Hammad Hendra
Kamis, Mei 08, 2025
Perkecil teks Perbesar teks
![]() |
Suasana masjid yang rusak akibat dihantam serangan India di Muridke, Pakistan, Rabu (7/5/2025). (Dok. Gibran Peshimam/Reuters) |
PEWARTA.CO.ID - Ketegangan antara India dan Pakistan kembali meningkat tajam setelah serangan udara dan tembakan lintas batas yang dilakukan India ke wilayah Pakistan, termasuk kawasan sengketa di Kashmir, menewaskan sedikitnya 31 warga sipil dan melukai 46 lainnya pada Rabu (7/5/2025).
Pemerintah Pakistan mengecam keras serangan tersebut, menyebutnya sebagai pelanggaran serius terhadap kedaulatan negara.
Dalam siaran nasional, Perdana Menteri Pakistan, Shehbaz Sharif, menyatakan komitmennya untuk memberikan balasan tegas.
"Darah warga sipil kami tak akan dibiarkan sia-sia. Atas kesalahan mencolok yang dilakukan India tadi malam, kini mereka harus membayar harganya,” tegas Sharif, dikutip oleh Reuters.
Menanggapi situasi ini, Menteri Luar Negeri Pakistan, Mohammad Ishaq Dar, mengungkapkan bahwa telah terjadi komunikasi antara penasihat keamanan nasional kedua negara, meskipun Pakistan tetap bersiap melakukan respons militer.
“Kami akan membalas pada waktu, tempat, dan cara yang kami pilih,” bunyi pernyataan resmi pemerintah.
Kementerian Pertahanan Pakistan mengklaim telah menembak jatuh lima pesawat militer India dalam serangan balasan.
Pemerintah Pakistan menegaskan bahwa serangan mereka hanya akan ditujukan pada sasaran militer, bukan warga sipil. Namun, India belum memberikan konfirmasi atas klaim tersebut.
Pihak India menyebut serangan yang dilancarkan ke sembilan titik sasaran, termasuk kamp pelatihan militan, sebagai aksi balasan atas serangan terhadap rombongan wisatawan Hindu di Kashmir India pada bulan April lalu.
Operasi ini dinamakan “Operasi Sindoor” oleh pemerintah India.
Salah satu serangan paling mematikan terjadi di Muzaffarabad, ibu kota Kashmir Pakistan, di mana lima rudal menghantam sebuah masjid yang juga berfungsi sebagai madrasah.
Tiga orang dilaporkan tewas dalam insiden tersebut.
Warga menggambarkan bangunan dua lantai itu hancur total, dengan atap yang ambruk dan barang-barang berserakan.
India menyatakan bahwa lokasi itu merupakan kamp militan, namun tudingan ini dibantah keras oleh pihak Pakistan.

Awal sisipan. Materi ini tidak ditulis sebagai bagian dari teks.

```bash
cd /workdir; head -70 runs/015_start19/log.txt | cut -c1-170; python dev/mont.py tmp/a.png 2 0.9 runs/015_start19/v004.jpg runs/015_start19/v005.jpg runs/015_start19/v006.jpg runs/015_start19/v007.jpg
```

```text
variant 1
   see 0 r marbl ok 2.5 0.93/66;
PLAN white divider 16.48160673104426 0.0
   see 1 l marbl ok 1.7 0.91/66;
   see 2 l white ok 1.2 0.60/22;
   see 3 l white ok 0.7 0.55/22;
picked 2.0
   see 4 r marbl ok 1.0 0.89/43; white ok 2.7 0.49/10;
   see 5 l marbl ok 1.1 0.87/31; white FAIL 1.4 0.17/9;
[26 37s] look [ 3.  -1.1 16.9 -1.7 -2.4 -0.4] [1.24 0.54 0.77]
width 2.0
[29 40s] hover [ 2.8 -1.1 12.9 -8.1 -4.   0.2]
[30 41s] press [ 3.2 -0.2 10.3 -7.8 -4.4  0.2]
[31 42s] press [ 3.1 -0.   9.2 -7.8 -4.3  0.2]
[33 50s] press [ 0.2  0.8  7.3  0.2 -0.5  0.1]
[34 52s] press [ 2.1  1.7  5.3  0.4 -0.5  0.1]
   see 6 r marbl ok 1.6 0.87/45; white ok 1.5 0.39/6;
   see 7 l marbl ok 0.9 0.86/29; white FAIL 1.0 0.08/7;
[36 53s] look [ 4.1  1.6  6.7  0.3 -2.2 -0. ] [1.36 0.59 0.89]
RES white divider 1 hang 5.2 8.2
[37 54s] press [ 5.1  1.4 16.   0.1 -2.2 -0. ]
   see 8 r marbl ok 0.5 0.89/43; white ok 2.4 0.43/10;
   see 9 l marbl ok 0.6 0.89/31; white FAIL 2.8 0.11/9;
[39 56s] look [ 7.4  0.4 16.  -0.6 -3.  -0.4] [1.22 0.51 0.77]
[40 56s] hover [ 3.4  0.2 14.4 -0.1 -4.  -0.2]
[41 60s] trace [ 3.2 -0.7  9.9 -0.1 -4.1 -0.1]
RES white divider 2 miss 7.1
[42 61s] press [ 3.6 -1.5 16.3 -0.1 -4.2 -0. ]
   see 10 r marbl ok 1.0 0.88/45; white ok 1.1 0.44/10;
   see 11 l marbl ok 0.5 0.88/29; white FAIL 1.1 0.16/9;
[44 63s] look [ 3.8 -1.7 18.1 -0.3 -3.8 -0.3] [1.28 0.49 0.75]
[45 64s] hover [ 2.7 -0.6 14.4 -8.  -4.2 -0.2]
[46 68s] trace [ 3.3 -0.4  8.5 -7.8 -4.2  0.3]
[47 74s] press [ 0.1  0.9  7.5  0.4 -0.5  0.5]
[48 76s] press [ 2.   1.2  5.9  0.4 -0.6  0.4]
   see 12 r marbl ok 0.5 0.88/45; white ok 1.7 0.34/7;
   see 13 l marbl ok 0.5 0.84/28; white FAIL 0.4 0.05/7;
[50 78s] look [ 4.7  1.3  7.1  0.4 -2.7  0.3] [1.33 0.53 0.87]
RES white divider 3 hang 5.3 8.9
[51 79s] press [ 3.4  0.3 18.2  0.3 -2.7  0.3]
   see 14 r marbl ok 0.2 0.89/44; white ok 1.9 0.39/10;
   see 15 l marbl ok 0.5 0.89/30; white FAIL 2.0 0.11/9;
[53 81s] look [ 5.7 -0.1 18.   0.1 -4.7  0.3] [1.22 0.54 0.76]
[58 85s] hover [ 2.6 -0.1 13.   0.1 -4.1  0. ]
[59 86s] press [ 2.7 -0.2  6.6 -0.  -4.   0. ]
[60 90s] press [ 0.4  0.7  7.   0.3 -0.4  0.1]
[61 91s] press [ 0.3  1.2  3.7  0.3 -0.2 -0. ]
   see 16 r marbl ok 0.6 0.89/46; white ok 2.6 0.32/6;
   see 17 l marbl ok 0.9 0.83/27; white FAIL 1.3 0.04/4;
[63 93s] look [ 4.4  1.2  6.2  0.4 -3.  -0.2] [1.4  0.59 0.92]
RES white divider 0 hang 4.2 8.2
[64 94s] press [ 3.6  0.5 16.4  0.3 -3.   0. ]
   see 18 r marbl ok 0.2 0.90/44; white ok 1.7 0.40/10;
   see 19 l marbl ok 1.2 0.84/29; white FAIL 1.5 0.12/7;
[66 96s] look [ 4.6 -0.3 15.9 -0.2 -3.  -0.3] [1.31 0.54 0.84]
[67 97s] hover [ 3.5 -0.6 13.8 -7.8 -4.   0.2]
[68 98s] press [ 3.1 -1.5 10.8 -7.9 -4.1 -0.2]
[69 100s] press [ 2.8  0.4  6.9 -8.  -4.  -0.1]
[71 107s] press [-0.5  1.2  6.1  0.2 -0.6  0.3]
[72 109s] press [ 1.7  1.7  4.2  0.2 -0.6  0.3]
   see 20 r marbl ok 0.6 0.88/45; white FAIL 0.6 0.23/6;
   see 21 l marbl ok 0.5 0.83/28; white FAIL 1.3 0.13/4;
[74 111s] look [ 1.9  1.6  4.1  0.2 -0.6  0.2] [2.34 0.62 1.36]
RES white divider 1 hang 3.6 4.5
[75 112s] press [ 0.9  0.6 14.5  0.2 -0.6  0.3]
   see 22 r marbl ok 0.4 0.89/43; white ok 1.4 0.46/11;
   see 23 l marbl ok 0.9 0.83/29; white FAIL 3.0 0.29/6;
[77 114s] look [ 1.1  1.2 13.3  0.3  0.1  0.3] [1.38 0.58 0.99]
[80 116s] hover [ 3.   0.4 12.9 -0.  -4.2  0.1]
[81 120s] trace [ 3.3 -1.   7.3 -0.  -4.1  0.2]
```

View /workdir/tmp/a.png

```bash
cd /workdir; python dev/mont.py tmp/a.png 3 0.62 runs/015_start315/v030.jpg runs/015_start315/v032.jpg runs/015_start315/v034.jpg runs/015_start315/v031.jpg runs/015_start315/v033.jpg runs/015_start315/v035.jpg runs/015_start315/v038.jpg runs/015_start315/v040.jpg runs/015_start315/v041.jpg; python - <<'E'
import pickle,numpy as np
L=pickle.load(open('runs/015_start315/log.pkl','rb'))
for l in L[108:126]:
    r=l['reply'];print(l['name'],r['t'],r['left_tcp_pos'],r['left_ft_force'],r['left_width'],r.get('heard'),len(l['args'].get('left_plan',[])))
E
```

Selain serangan udara, baku tembak juga terjadi di sepanjang garis perbatasan de facto yang membelah wilayah Kashmir.
Konflik ini memperparah situasi domestik Pakistan, yang masih dalam proses pemulihan ekonomi pasca-krisis dan sedang bernegosiasi untuk mendapatkan pinjaman senilai USD 7 miliar dari Dana Moneter Internasional (IMF).
Ketegangan terbaru ini menambah risiko eskalasi konflik antara dua negara bersenjata nuklir yang telah tiga kali terlibat perang sejak kemerdekaan mereka pada 1947, dua di antaranya terkait sengketa wilayah Kashmir.
India telah menginformasikan kepada 13 duta besar negara asing bahwa jika Pakistan melakukan serangan balasan, India akan memberikan respons setimpal.
Merespons kondisi ini, Presiden Amerika Serikat saat itu, Donald Trump, mengimbau kedua pihak untuk menghentikan kekerasan dan menawarkan diri sebagai penengah.
Seruan serupa disampaikan oleh Perserikatan Bangsa-Bangsa (PBB), China, Rusia, dan Inggris.
Situasi ini turut berdampak pada sektor penerbangan dan pasar keuangan. Beberapa maskapai membatalkan penerbangan ke wilayah India dan Pakistan, sementara nilai tukar rupee India turun ke titik terendah dalam sebulan terakhir.